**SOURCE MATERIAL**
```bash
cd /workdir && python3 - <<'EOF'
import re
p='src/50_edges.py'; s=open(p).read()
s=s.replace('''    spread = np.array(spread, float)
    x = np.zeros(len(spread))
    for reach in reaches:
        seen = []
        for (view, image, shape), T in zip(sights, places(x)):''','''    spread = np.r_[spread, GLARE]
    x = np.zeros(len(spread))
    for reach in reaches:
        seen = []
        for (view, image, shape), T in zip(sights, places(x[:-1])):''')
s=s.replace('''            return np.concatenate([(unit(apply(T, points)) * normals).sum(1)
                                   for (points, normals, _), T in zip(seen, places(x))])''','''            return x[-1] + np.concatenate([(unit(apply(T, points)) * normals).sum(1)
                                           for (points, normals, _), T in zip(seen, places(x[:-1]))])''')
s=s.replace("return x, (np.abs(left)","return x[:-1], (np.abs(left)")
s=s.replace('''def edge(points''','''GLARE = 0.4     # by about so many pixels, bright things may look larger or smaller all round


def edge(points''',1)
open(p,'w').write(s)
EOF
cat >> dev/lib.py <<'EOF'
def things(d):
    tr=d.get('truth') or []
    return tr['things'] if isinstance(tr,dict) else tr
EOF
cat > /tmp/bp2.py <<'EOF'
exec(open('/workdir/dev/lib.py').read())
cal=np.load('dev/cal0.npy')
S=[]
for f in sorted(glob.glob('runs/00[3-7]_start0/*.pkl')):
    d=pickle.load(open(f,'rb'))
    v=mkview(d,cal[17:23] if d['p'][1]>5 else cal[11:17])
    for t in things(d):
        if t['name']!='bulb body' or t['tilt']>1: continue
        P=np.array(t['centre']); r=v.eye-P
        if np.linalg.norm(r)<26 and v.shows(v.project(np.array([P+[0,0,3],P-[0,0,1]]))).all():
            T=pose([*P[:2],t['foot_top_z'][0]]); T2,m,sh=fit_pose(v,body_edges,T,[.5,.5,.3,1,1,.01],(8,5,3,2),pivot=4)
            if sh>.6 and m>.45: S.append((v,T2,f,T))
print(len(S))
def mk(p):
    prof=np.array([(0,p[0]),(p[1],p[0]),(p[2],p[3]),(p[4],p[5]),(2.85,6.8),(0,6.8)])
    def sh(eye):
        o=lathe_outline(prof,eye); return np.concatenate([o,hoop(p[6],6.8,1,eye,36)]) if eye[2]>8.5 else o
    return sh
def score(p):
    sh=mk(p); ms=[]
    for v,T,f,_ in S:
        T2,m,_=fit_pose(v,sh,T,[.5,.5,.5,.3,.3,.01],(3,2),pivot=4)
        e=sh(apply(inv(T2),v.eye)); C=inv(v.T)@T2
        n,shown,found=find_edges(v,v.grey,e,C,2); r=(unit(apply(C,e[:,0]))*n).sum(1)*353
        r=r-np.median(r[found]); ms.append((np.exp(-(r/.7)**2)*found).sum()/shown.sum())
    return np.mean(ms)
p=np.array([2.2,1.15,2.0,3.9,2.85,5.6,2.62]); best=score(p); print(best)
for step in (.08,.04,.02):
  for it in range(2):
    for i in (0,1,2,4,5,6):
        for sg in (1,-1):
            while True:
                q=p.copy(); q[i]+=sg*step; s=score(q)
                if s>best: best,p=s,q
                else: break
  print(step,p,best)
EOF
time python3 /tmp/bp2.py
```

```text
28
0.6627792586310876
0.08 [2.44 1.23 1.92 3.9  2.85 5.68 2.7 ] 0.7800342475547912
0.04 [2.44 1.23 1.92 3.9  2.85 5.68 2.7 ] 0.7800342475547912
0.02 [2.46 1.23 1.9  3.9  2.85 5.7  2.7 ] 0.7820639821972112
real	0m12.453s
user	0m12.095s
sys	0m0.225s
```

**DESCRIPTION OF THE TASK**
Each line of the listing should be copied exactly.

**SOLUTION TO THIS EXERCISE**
```bash
cd /workdir && python3 - <<'EOF'
import re
p='src/50_edges.py'; s=open(p).read()
s=s.replace('''    spread = np.array(spread, float)
    x = np.zeros(len(spread))
    for reach in reaches:
        seen = []
        for (view, image, shape), T in zip(sights, places(x)):''','''    spread = np.r_[spread, GLARE]
    x = np.zeros(len(spread))
    for reach in reaches:
        seen = []
        for (view, image, shape), T in zip(sights, places(x[:-1])):''')
s=s.replace('''            return np.concatenate([(unit(apply(T, points)) * normals).sum(1)
                                   for (points, normals, _), T in zip(seen, places(x))])''','''            return x[-1] + np.concatenate([(unit(apply(T, points)) * normals).sum(1)
                                           for (points, normals, _), T in zip(seen, places(x[:-1]))])''')
s=s.replace("return x, (np.abs(left)","return x[:-1], (np.abs(left)")
s=s.replace('''def edge(points''','''GLARE = 0.4     # by about so many pixels, bright things may look larger or smaller all round


def edge(points''',1)
open(p,'w').write(s)
EOF
cat >> dev/lib.py <<'EOF'
def things(d):
    tr=d.get('truth') or []
    return tr['things'] if isinstance(tr,dict) else tr
EOF
cat > /tmp/bp2.py <<'EOF'
exec(open('/workdir/dev/lib.py').read())
cal=np.load('dev/cal0.npy')
S=[]
for f in sorted(glob.glob('runs/00[3-7]_start0/*.pkl')):
    d=pickle.load(open(f,'rb'))
    v=mkview(d,cal[17:23] if d['p'][1]>5 else cal[11:17])
    for t in things(d):
        if t['name']!='bulb body' or t['tilt']>1: continue
        P=np.array(t['centre']); r=v.eye-P
        if np.linalg.norm(r)<26 and v.shows(v.project(np.array([P+[0,0,3],P-[0,0,1]]))).all():
            T=pose([*P[:2],t['foot_top_z'][0]]); T2,m,sh=fit_pose(v,body_edges,T,[.5,.5,.3,1,1,.01],(8,5,3,2),pivot=4)
            if sh>.6 and m>.45: S.append((v,T2,f,T))
print(len(S))
def mk(p):
    prof=np.array([(0,p[0]),(p[1],p[0]),(p[2],p[3]),(p[4],p[5]),(2.85,6.8),(0,6.8)])
    def sh(eye):
        o=lathe_outline(prof,eye); return np.concatenate([o,hoop(p[6],6.8,1,eye,36)]) if eye[2]>8.5 else o
    return sh
def score(p):
    sh=mk(p); ms=[]
    for v,T,f,_ in S:
        T2,m,_=fit_pose(v,sh,T,[.5,.5,.5,.3,.3,.01],(3,2),pivot=4)
        e=sh(apply(inv(T2),v.eye)); C=inv(v.T)@T2
        n,shown,found=find_edges(v,v.grey,e,C,2); r=(unit(apply(C,e[:,0]))*n).sum(1)*353
        r=r-np.median(r[found]); ms.append((np.exp(-(r/.7)**2)*found).sum()/shown.sum())
    return np.mean(ms)
p=np.array([2.2,1.15,2.0,3.9,2.85,5.6,2.62]); best=score(p); print(best)
for step in (.08,.04,.02):
  for it in range(2):
    for i in (0,1,2,4,5,6):
        for sg in (1,-1):
            while True:
                q=p.copy(); q[i]+=sg*step; s=score(q)
                if s>best: best,p=s,q
                else: break
  print(step,p,best)
EOF
time python3 /tmp/bp2.py
```

```text
28
0.6627792586310876
0.08 [2.44 1.23 1.92 3.9  2.85 5.68 2.7 ] 0.7800342475547912
0.04 [2.44 1.23 1.92 3.9  2.85 5.68 2.7 ] 0.7800342475547912
0.02 [2.46 1.23 1.9  3.9  2.85 5.7  2.7 ] 0.7820639821972112
real	0m12.453s
user	0m12.095s
sys	0m0.225s
```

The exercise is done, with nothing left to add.